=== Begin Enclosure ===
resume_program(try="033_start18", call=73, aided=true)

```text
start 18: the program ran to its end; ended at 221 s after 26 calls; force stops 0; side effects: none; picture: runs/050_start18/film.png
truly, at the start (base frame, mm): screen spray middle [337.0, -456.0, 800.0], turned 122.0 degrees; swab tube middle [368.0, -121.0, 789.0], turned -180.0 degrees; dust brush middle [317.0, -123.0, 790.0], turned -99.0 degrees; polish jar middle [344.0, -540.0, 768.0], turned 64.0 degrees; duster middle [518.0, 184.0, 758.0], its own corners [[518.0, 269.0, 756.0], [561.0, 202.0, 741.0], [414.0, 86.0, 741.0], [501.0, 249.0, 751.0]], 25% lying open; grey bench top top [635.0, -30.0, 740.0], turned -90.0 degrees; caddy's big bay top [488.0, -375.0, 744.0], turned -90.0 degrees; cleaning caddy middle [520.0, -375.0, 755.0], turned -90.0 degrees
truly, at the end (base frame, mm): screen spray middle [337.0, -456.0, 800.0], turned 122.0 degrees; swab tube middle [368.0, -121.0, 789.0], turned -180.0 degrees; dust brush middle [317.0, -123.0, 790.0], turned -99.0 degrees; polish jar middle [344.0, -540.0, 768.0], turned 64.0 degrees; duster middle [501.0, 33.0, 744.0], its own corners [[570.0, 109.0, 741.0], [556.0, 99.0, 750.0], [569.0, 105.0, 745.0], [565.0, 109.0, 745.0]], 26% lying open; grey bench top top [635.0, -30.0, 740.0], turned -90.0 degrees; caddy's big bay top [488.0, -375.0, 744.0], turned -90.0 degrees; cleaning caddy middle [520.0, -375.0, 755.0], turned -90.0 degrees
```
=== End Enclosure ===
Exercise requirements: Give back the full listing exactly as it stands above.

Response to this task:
resume_program(try="033_start18", call=73, aided=true)

```text
start 18: the program ran to its end; ended at 221 s after 26 calls; force stops 0; side effects: none; picture: runs/050_start18/film.png
truly, at the start (base frame, mm): screen spray middle [337.0, -456.0, 800.0], turned 122.0 degrees; swab tube middle [368.0, -121.0, 789.0], turned -180.0 degrees; dust brush middle [317.0, -123.0, 790.0], turned -99.0 degrees; polish jar middle [344.0, -540.0, 768.0], turned 64.0 degrees; duster middle [518.0, 184.0, 758.0], its own corners [[518.0, 269.0, 756.0], [561.0, 202.0, 741.0], [414.0, 86.0, 741.0], [501.0, 249.0, 751.0]], 25% lying open; grey bench top top [635.0, -30.0, 740.0], turned -90.0 degrees; caddy's big bay top [488.0, -375.0, 744.0], turned -90.0 degrees; cleaning caddy middle [520.0, -375.0, 755.0], turned -90.0 degrees
truly, at the end (base frame, mm): screen spray middle [337.0, -456.0, 800.0], turned 122.0 degrees; swab tube middle [368.0, -121.0, 789.0], turned -180.0 degrees; dust brush middle [317.0, -123.0, 790.0], turned -99.0 degrees; polish jar middle [344.0, -540.0, 768.0], turned 64.0 degrees; duster middle [501.0, 33.0, 744.0], its own corners [[570.0, 109.0, 741.0], [556.0, 99.0, 750.0], [569.0, 105.0, 745.0], [565.0, 109.0, 745.0]], 26% lying open; grey bench top top [635.0, -30.0, 740.0], turned -90.0 degrees; caddy's big bay top [488.0, -375.0, 744.0], turned -90.0 degrees; cleaning caddy middle [520.0, -375.0, 755.0], turned -90.0 degrees
```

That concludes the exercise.